GeoBench: Rethinking Multimodal Geometric Problem-Solving via Hierarchical Evaluation

Geometric problem solving constitutes a critical branch of mathematical reasoning, requiring precise analysis of shapes and spatial relationships. Current evaluations of geometric reasoning in vision-language models (VLMs) face limitations, including the risk of test data contamination from textbook-based benchmarks, overemphasis on final answers over reasoning processes, and insufficient diagnostic granularity.
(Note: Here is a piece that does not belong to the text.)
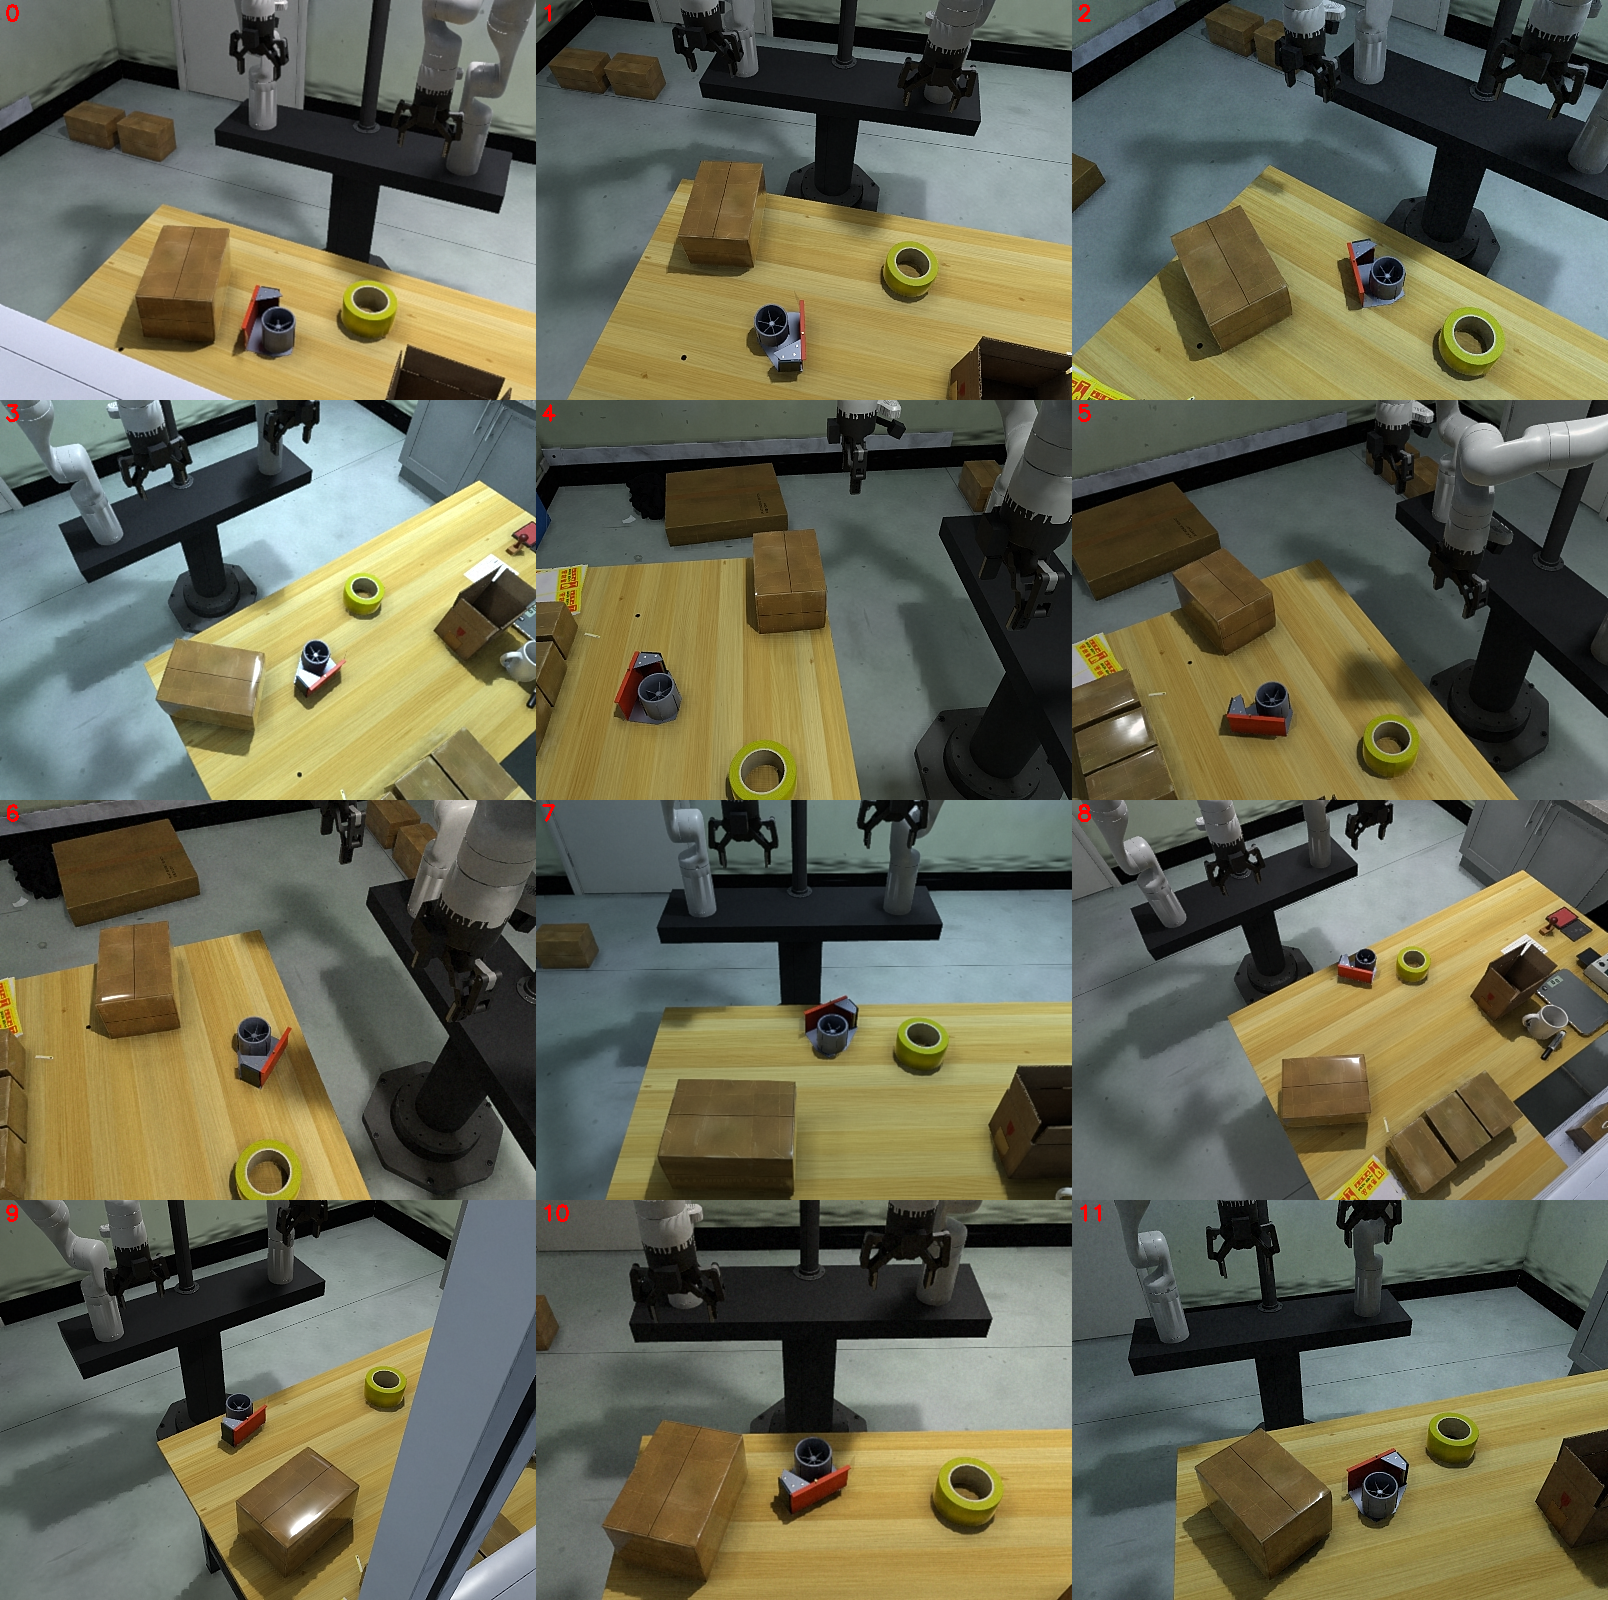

To address these issues, we present GeoBench, a hierarchical benchmark featuring four reasoning levels in geometric problem-solving: Visual Perception, Goal-Oriented Planning, Rigorous Theorem Application, and Self-Reflective Backtracking. Through six formally verified tasks generated via TrustGeoGen, we systematically assess capabilities ranging from attribute extraction to logical error correction. Experiments reveal that while reasoning models like OpenAI-o3 outperform general MLLMs, performance declines significantly with increasing task complexity. Key findings demonstrate that sub-goal decomposition and irrelevant premise filtering critically influence final problem-solving accuracy, whereas Chain-of-Thought prompting unexpectedly degrades performance in some tasks. These findings establish GeoBench as a comprehensive benchmark while offering actionable guidelines for developing geometric problem-solving systems.